Por azares de la política, Argaña asumió la vicepresidencia en agosto de 1998, como compañero de fórmula del civil más cercano y leal a Oviedo, Raúl Cubas, quien se comprometió a liberar de prisión al ex general que fue encontrado culpable del delito de insurrección y confinado a una guarnición militar por el presidente Wasmosy antes de dejar el cargo, con la intención de que le fuese imposible mantener su candidatura a la presidencia, misma que había ganado por amplio margen en la interna del Partido Colorado. Dicha maniobra caló hondo en el ánimo del ex militar y la especulación generalizada sobre el atentado contra Argaña se enfocó directamente en Oviedo, aunque nunca se le pudo atribuir la autoría intelectual de dicho magnicidio. Poco tiempo después de haber indultado a Oviedo (cumpliendo el lema de campaña “tu voto vale doble: vota por Cubas y Oviedo sale en libertad”); y de múltiples disputas judiciales entre el Tribunal Militar Extraordinario (que ordenaba la liberación del ex general) y la Corte Suprema (que mandataba su permanencia en prisión), el presidente Cubas se vio obligado a dimitir ante la enorme presión política de la bancada de sus propios correligionarios colorados alineados con Argaña, que había sido ultimado en circunstancias por demás oscuras y sospechosas.

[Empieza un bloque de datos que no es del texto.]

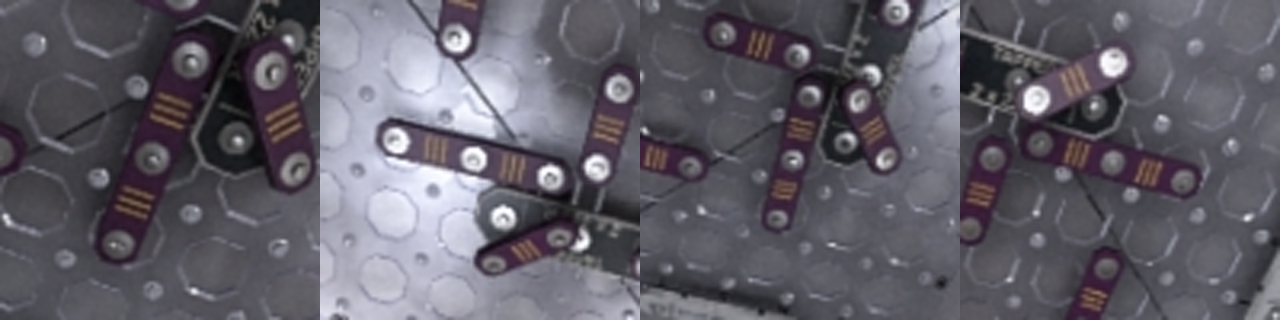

El epílogo que derivó como consecuencia de ese fatídico 23 de marzo fue también trágico en el entorno político-social paraguayo, ya que dio pie a cinco días consecutivos de disturbios en las plazas públicas de Asunción, que cobraron la vida de un total de ocho personas. Lino Oviedo huyó del país y se refugió tanto en Argentina como en Brasil, aunque con el tiempo logró convertirse – en un alarde de impunidad total – en candidato a la Presidencia de la República en el año 2008, perdiendo abrumadoramente ante un candidato de izquierda que renunció a su condición de obispo católico, así como al sacerdocio, para incursionar en política electoral. Pero esa historia la narraremos en otra oportunidad.